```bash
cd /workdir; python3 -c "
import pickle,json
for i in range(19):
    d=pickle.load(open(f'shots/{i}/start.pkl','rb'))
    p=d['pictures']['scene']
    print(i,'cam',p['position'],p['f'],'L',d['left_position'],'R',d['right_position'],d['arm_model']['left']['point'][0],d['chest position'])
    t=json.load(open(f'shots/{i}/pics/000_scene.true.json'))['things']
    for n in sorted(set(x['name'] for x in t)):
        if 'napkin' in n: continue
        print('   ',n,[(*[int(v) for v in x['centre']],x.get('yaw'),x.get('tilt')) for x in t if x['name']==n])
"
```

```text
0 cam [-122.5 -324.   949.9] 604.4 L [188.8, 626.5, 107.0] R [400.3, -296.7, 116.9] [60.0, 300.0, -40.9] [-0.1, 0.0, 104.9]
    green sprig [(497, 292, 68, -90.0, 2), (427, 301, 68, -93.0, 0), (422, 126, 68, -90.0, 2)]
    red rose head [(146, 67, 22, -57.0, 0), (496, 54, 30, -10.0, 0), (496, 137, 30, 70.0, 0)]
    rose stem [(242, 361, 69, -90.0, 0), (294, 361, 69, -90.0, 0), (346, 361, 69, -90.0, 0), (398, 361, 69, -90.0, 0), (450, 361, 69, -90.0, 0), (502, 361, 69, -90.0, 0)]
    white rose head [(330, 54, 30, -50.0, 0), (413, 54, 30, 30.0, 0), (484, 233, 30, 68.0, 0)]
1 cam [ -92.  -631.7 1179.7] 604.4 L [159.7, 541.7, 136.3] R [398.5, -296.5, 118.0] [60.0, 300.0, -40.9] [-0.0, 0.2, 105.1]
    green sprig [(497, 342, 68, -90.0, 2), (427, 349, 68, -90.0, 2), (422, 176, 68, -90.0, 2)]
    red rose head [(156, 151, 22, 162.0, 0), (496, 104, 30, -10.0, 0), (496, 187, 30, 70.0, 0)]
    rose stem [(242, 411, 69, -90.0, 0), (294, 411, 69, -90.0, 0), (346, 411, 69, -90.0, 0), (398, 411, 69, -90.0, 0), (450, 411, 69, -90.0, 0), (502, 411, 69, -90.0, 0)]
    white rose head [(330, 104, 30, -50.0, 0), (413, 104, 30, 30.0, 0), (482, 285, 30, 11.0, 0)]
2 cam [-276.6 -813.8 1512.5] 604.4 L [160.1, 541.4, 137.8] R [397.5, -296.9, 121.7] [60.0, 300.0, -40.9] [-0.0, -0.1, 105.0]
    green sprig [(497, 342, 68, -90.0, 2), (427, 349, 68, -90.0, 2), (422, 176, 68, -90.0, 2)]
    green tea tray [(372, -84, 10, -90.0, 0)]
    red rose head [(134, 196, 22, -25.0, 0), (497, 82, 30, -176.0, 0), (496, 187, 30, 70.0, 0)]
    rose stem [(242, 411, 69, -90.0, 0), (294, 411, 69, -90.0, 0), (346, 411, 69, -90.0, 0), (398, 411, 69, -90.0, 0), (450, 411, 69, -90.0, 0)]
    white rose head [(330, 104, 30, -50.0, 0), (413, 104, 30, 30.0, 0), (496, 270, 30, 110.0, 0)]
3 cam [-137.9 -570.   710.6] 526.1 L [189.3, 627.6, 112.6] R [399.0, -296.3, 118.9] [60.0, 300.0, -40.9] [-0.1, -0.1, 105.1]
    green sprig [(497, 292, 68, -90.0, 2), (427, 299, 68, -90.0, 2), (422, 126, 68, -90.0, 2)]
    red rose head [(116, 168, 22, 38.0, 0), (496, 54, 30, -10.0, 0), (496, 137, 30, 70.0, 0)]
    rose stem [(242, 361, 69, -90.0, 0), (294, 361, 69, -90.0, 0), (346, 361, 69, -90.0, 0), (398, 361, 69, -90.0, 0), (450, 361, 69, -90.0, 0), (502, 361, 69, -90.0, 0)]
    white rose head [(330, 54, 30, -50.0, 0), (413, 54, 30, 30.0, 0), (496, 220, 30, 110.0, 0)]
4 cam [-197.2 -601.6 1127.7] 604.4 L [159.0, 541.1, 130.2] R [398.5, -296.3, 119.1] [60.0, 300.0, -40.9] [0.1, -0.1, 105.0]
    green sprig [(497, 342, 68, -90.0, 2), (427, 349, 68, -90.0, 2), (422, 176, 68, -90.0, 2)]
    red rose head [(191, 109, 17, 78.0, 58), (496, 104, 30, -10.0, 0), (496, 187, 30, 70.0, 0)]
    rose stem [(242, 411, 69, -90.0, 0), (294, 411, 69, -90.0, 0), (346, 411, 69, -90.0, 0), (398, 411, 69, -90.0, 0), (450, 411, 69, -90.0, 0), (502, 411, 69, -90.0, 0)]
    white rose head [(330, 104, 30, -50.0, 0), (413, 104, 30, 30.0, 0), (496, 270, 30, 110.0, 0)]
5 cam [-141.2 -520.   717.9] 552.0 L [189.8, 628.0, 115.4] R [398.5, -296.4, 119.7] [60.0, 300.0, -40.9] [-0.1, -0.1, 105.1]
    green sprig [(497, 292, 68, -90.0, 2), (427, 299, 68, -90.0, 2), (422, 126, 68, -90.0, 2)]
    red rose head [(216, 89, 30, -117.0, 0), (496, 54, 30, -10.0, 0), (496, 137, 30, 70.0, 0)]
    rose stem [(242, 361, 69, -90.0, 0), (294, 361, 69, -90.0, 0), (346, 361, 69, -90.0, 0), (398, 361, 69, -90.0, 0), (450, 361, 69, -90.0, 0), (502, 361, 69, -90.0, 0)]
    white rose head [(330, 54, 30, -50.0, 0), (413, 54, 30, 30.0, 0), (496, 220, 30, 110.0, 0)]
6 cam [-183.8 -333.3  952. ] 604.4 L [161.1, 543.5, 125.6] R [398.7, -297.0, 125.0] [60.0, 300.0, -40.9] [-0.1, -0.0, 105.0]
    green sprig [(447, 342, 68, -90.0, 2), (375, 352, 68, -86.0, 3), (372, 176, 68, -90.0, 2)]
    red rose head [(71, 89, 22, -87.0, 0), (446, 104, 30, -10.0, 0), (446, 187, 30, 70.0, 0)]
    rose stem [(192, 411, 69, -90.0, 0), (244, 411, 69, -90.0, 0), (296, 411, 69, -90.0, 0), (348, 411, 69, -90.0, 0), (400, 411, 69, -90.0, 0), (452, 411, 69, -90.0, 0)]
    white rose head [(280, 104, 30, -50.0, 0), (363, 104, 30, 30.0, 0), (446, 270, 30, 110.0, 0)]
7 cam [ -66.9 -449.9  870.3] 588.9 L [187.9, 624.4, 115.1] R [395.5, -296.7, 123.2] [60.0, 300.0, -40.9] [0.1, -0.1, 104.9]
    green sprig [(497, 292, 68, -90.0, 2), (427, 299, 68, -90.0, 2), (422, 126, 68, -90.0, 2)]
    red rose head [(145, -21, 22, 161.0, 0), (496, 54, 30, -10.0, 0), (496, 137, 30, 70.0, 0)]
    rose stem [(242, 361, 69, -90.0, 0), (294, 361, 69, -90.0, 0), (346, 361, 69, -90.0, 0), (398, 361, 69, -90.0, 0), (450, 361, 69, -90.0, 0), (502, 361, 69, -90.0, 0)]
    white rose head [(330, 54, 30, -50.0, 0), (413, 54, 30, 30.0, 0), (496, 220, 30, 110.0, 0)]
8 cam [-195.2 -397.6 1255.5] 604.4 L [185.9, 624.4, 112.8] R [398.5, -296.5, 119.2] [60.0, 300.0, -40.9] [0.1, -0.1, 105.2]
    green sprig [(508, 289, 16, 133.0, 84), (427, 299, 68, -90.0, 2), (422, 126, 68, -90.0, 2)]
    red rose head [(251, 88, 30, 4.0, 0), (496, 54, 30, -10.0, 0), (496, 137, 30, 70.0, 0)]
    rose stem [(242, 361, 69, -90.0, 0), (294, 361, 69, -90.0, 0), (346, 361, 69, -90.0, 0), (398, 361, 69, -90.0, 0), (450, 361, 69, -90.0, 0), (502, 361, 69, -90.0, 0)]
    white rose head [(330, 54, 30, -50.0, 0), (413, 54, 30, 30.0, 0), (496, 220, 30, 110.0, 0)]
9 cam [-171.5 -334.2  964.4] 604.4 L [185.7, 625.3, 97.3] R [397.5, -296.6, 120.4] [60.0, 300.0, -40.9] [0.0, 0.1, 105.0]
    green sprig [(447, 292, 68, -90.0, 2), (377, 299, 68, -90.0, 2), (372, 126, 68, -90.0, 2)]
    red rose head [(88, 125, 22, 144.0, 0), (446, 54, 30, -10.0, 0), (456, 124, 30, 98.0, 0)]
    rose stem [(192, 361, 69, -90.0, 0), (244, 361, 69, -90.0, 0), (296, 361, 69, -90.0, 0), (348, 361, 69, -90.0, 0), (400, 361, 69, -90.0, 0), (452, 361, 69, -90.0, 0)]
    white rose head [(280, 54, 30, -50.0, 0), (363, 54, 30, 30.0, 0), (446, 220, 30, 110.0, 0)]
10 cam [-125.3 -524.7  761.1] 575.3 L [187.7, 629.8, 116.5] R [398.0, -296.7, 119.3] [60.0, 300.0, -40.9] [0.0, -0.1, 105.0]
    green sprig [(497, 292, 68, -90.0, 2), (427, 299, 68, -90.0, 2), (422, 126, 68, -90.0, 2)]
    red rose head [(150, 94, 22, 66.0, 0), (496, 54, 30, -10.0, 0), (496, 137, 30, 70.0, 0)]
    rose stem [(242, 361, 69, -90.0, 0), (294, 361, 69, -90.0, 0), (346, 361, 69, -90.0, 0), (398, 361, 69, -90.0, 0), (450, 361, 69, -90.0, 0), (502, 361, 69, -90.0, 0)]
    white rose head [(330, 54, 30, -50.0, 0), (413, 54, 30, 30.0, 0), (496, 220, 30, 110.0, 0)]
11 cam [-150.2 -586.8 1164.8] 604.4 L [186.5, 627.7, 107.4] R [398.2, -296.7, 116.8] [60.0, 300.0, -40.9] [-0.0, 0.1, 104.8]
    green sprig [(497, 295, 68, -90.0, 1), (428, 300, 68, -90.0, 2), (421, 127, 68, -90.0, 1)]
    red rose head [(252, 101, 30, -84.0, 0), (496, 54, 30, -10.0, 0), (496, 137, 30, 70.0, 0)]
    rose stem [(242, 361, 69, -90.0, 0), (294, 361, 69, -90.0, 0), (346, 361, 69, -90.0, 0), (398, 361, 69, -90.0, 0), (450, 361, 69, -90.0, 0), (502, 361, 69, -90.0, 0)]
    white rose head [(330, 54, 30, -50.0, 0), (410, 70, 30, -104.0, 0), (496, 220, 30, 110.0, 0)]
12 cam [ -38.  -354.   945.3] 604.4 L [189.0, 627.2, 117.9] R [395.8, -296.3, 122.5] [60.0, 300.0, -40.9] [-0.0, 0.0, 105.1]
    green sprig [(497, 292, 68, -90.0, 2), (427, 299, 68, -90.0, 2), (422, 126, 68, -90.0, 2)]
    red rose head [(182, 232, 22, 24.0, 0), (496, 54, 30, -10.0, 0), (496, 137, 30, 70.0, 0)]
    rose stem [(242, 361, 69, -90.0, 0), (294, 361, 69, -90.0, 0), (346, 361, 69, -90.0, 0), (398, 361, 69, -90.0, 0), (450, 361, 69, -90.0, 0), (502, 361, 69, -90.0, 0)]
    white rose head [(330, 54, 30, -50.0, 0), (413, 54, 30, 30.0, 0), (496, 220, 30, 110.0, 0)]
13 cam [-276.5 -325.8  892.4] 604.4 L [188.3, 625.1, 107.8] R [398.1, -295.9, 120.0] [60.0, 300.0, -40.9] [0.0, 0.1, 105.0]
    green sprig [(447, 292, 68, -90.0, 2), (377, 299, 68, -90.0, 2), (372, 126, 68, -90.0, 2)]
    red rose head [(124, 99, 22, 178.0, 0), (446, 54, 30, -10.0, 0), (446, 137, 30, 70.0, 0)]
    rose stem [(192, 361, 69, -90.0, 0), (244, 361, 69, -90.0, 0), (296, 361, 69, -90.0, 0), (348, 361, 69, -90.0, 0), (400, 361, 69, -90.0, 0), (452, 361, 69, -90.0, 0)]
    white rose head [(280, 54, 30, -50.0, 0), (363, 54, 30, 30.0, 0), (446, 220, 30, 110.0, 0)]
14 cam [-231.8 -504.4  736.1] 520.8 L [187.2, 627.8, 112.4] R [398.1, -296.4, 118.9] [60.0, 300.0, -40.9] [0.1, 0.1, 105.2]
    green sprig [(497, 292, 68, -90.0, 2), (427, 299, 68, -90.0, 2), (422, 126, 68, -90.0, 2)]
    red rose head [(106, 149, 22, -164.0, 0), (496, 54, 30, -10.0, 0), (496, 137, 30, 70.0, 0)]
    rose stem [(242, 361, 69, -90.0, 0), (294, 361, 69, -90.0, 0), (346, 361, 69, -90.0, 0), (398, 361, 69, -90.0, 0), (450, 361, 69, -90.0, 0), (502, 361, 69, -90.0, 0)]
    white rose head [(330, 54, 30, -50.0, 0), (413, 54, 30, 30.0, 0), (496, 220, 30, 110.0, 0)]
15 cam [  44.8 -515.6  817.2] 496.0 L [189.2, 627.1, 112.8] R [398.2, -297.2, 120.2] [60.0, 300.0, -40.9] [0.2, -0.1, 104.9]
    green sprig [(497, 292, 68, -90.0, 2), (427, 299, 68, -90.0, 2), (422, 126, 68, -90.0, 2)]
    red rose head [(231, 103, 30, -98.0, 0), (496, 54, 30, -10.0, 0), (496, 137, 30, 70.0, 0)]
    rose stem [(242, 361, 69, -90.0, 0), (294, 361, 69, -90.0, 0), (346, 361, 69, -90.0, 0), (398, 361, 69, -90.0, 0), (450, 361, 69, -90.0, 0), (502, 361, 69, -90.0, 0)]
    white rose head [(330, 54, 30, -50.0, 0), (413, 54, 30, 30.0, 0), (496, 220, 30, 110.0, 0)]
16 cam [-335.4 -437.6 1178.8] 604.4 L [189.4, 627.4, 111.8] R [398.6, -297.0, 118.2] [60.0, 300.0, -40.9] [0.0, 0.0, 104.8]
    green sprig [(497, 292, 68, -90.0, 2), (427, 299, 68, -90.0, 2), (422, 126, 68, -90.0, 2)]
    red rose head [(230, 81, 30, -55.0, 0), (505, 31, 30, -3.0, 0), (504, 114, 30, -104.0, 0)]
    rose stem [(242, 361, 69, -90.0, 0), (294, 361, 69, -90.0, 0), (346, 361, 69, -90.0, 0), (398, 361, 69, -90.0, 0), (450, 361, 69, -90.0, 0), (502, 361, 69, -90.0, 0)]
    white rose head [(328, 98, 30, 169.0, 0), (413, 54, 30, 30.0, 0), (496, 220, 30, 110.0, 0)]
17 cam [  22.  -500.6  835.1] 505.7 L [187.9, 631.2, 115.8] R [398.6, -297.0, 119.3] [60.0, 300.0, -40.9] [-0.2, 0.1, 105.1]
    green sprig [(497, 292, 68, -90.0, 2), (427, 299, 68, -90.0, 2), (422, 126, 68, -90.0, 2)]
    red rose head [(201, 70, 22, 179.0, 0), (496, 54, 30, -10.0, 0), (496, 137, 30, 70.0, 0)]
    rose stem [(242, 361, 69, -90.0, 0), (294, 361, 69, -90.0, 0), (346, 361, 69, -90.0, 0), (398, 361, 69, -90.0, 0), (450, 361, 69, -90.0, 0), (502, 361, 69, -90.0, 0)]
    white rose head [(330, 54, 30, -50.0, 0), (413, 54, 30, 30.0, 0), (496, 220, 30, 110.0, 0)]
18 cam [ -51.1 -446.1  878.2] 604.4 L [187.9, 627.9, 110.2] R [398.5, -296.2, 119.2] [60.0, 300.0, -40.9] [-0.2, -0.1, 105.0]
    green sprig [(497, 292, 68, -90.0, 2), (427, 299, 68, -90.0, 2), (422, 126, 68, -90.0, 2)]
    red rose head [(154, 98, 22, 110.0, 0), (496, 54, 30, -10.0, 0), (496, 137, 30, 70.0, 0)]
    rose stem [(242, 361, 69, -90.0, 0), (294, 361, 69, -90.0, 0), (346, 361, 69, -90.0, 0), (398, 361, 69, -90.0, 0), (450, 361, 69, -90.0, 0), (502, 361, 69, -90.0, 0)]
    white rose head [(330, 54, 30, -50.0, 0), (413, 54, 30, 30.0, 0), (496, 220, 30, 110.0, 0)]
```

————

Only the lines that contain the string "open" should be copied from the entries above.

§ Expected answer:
    d=pickle.load(open(f'shots/{i}/start.pkl','rb'))
    t=json.load(open(f'shots/{i}/pics/000_scene.true.json'))['things']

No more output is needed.